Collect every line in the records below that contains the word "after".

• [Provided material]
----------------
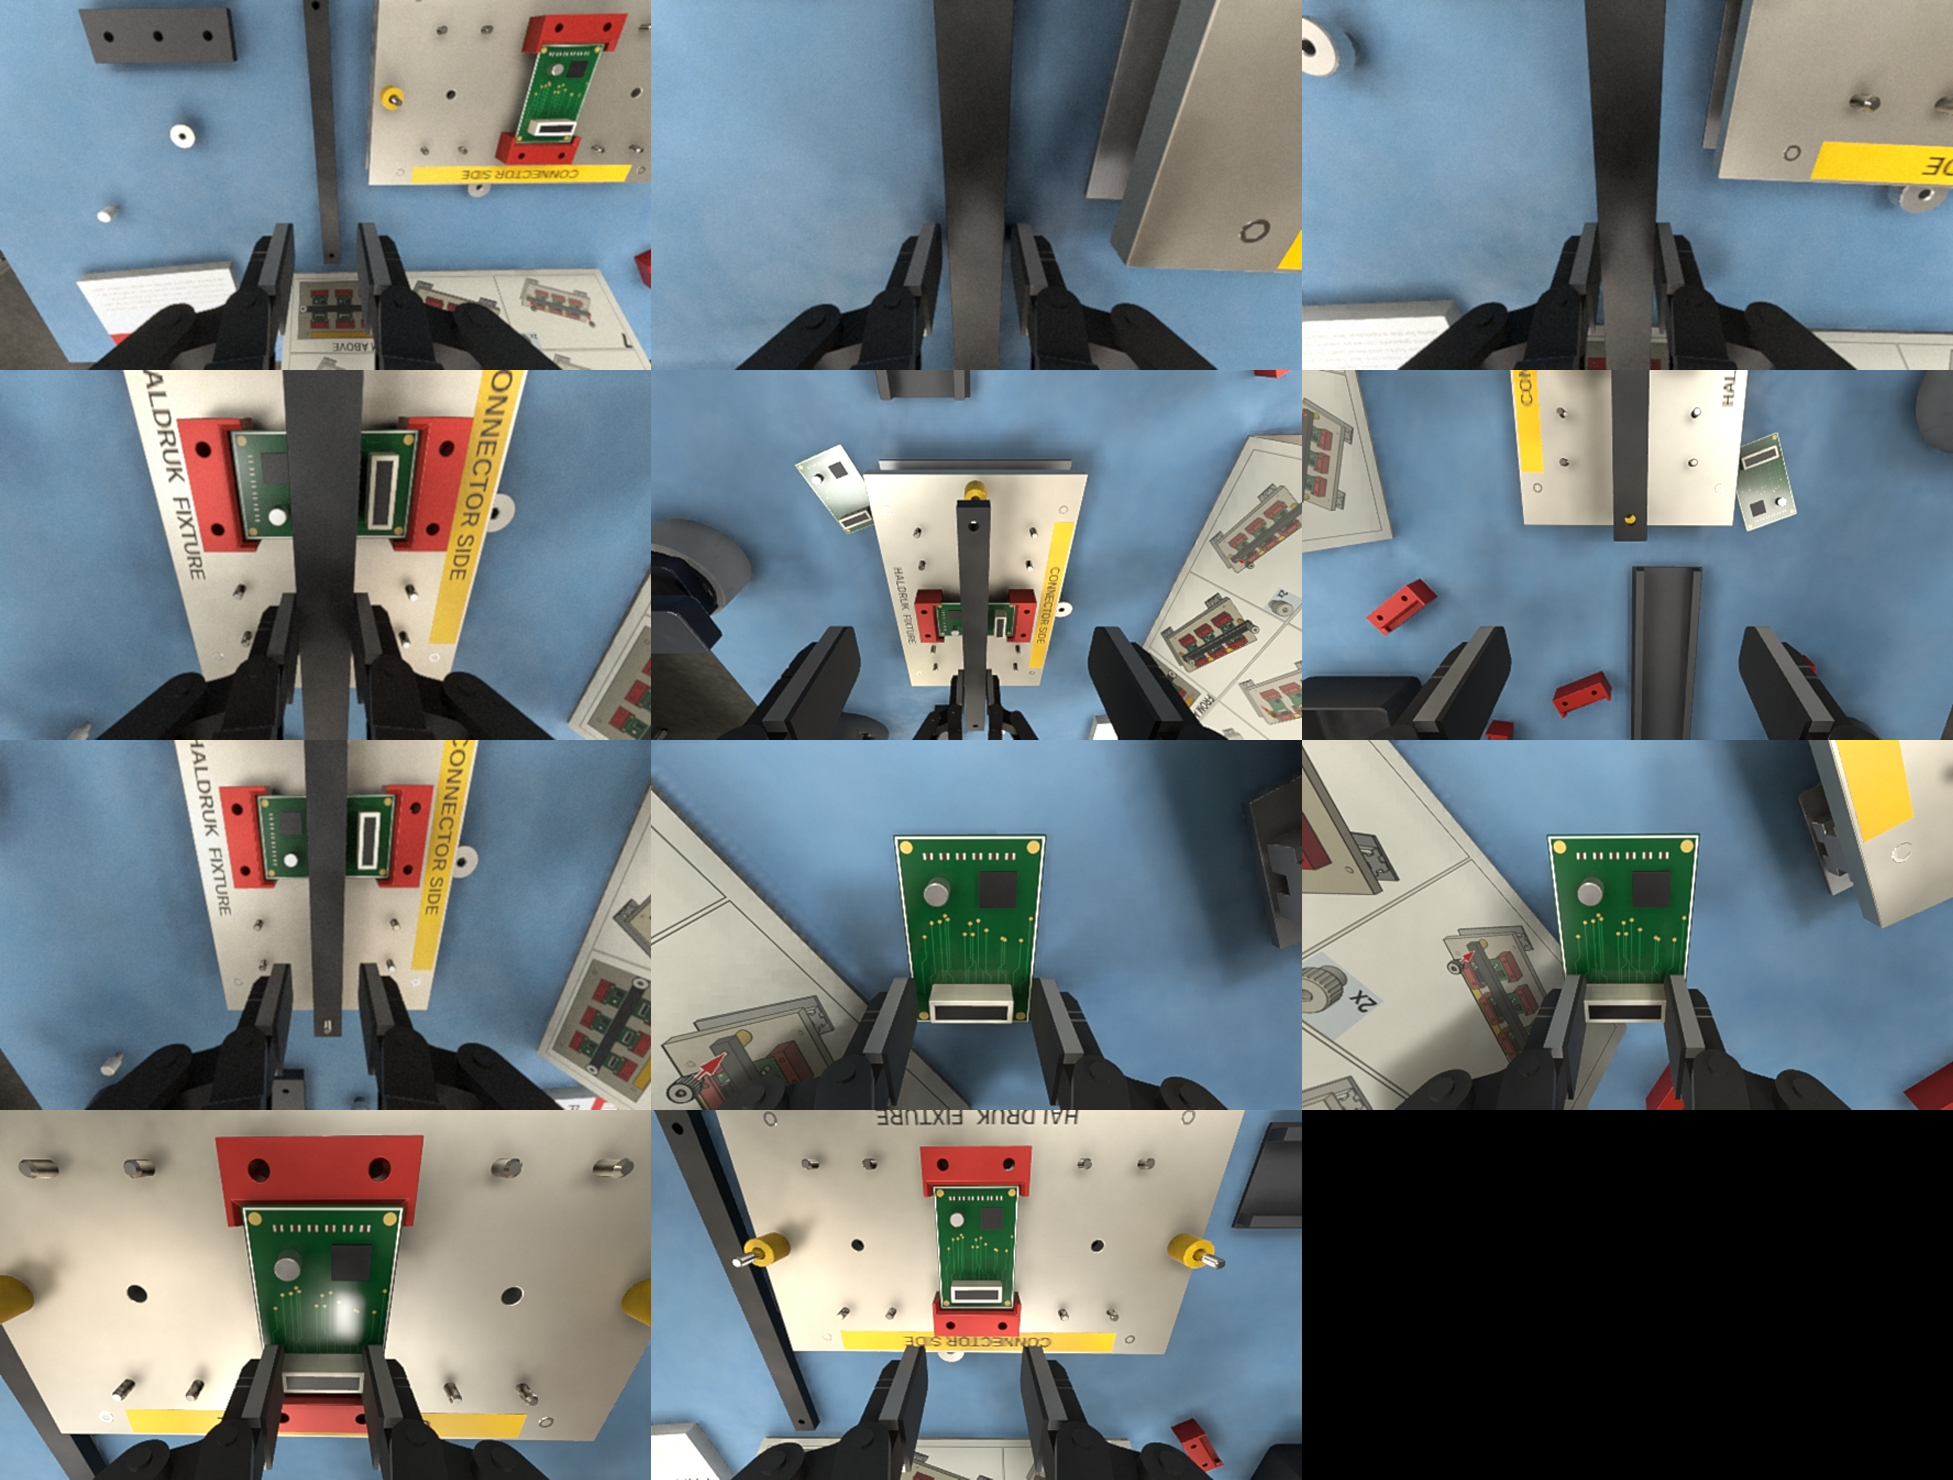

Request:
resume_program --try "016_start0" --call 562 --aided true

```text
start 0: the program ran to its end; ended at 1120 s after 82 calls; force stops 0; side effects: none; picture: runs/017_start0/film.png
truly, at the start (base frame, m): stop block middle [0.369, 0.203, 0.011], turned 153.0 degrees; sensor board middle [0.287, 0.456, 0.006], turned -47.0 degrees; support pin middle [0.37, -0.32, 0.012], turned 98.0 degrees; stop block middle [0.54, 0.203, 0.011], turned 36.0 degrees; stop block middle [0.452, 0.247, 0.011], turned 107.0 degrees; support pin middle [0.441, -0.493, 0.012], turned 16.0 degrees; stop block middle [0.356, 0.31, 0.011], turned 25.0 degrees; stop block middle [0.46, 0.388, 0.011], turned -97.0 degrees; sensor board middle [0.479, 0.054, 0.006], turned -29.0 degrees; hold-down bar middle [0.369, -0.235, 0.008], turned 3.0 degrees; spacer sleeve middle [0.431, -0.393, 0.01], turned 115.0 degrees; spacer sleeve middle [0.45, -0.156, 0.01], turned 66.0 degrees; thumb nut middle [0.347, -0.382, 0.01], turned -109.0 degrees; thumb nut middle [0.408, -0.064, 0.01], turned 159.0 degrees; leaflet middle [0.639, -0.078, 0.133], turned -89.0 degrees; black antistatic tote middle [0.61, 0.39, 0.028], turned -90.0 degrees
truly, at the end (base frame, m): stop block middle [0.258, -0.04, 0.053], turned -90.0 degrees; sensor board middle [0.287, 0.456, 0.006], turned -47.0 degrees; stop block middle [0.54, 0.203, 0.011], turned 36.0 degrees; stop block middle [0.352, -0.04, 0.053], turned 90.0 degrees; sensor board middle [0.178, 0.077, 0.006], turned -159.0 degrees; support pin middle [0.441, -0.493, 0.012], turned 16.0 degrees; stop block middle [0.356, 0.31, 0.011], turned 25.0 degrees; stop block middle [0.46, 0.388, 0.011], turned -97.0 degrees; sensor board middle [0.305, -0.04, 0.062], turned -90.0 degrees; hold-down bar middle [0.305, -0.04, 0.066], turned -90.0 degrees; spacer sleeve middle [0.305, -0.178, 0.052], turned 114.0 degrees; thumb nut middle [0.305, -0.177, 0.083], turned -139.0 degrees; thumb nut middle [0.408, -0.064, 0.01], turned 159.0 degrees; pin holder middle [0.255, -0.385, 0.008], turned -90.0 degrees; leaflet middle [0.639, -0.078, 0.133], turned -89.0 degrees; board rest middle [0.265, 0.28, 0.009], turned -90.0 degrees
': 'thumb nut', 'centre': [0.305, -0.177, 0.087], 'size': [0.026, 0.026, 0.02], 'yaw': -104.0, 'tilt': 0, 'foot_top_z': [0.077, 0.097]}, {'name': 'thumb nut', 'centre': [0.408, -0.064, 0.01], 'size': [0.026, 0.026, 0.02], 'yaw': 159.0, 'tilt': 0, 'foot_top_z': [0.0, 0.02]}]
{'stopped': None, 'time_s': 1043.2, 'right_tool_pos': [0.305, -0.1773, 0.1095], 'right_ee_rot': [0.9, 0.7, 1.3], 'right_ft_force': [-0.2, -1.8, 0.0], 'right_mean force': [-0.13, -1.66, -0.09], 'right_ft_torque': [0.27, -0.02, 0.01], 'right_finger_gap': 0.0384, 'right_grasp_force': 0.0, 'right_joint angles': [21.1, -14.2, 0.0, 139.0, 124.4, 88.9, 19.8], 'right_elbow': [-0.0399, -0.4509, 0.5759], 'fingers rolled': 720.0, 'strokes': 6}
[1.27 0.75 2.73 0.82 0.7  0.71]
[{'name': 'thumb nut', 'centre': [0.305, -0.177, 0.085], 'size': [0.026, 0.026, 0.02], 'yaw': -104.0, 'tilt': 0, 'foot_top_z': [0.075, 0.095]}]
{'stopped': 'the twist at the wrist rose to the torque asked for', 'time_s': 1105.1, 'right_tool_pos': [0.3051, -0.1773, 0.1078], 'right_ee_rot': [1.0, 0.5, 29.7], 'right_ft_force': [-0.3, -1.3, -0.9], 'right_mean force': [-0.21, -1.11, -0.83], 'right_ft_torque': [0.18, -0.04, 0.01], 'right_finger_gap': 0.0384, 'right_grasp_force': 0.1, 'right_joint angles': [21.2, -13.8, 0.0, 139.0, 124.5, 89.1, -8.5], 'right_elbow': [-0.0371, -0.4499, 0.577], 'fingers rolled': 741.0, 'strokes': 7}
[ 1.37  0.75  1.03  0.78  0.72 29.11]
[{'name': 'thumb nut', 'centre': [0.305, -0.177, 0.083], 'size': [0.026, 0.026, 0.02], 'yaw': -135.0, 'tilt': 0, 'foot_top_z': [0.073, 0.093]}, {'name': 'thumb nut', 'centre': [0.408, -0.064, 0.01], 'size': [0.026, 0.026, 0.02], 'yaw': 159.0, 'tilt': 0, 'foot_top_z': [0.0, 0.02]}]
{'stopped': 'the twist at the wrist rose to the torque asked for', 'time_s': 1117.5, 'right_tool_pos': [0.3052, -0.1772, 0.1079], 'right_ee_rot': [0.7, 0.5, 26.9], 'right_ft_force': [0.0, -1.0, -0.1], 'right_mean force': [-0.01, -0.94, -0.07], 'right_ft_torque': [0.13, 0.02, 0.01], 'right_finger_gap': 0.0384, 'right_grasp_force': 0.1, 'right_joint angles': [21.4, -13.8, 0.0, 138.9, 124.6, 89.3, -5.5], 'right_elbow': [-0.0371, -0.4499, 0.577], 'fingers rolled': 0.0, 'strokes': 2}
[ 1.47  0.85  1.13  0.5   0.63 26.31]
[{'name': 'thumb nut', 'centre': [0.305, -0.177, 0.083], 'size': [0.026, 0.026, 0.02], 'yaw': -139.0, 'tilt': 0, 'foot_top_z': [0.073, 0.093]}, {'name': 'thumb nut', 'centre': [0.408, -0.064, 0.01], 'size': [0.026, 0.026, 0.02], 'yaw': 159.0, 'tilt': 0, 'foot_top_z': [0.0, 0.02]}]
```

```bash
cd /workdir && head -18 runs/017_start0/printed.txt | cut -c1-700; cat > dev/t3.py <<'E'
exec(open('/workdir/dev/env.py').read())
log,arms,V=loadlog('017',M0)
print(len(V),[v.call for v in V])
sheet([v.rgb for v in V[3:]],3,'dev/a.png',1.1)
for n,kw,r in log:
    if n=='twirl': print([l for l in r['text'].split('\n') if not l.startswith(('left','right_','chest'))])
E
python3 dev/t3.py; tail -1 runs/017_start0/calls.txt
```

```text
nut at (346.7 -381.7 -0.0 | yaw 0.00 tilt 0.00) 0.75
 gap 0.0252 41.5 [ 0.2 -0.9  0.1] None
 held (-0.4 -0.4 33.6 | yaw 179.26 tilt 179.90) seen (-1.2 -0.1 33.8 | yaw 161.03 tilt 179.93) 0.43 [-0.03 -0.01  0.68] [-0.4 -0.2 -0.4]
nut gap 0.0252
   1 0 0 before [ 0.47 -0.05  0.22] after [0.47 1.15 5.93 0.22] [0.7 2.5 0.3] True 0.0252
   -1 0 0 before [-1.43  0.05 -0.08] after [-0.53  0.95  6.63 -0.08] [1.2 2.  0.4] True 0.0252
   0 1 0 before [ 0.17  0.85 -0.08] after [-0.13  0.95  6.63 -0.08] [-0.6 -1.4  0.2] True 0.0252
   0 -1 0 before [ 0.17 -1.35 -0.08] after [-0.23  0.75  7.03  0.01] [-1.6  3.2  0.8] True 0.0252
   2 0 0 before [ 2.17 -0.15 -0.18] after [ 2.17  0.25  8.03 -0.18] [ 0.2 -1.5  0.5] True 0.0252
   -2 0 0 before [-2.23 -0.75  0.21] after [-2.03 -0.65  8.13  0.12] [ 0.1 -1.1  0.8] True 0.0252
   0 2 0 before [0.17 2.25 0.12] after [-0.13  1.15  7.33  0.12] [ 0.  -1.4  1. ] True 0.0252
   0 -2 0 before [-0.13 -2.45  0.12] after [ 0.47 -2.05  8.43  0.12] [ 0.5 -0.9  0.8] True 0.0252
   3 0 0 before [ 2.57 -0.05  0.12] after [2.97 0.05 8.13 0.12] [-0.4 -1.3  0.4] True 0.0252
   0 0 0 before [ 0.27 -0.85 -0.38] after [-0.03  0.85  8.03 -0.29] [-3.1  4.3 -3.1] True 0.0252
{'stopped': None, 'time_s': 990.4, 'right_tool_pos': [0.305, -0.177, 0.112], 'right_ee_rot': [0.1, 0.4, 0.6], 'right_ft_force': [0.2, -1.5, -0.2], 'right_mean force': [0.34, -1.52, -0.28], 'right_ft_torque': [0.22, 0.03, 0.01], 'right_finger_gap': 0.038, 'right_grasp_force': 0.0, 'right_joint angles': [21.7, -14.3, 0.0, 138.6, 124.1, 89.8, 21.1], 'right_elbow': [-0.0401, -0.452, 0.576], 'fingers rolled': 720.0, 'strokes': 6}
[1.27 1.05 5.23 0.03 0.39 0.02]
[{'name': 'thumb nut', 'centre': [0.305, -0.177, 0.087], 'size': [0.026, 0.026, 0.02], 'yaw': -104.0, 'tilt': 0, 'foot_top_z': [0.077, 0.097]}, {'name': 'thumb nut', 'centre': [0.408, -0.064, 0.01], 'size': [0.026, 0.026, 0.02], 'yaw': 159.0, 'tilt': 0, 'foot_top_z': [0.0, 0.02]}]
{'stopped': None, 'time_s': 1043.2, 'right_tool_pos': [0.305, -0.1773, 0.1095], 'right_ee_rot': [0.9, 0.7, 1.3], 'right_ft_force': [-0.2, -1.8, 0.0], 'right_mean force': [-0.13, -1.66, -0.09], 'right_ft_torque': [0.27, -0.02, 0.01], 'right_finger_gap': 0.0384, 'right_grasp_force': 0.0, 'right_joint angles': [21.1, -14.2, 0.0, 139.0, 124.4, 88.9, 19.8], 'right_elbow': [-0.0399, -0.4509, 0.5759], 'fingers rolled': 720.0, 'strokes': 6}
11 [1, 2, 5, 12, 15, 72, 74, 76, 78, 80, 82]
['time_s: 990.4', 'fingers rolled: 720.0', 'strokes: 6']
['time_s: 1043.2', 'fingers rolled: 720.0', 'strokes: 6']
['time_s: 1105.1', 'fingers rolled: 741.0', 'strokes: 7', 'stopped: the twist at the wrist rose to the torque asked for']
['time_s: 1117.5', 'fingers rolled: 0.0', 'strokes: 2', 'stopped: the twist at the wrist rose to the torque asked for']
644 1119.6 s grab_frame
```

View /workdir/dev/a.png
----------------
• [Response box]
start 0: the program ran to its end; ended at 1120 s after 82 calls; force stops 0; side effects: none; picture: runs/017_start0/film.png
   1 0 0 before [ 0.47 -0.05  0.22] after [0.47 1.15 5.93 0.22] [0.7 2.5 0.3] True 0.0252
   -1 0 0 before [-1.43  0.05 -0.08] after [-0.53  0.95  6.63 -0.08] [1.2 2.  0.4] True 0.0252
   0 1 0 before [ 0.17  0.85 -0.08] after [-0.13  0.95  6.63 -0.08] [-0.6 -1.4  0.2] True 0.0252
   0 -1 0 before [ 0.17 -1.35 -0.08] after [-0.23  0.75  7.03  0.01] [-1.6  3.2  0.8] True 0.0252
   2 0 0 before [ 2.17 -0.15 -0.18] after [ 2.17  0.25  8.03 -0.18] [ 0.2 -1.5  0.5] True 0.0252
   -2 0 0 before [-2.23 -0.75  0.21] after [-2.03 -0.65  8.13  0.12] [ 0.1 -1.1  0.8] True 0.0252
   0 2 0 before [0.17 2.25 0.12] after [-0.13  1.15  7.33  0.12] [ 0.  -1.4  1. ] True 0.0252
   0 -2 0 before [-0.13 -2.45  0.12] after [ 0.47 -2.05  8.43  0.12] [ 0.5 -0.9  0.8] True 0.0252
   3 0 0 before [ 2.57 -0.05  0.12] after [2.97 0.05 8.13 0.12] [-0.4 -1.3  0.4] True 0.0252
   0 0 0 before [ 0.27 -0.85 -0.38] after [-0.03  0.85  8.03 -0.29] [-3.1  4.3 -3.1] True 0.0252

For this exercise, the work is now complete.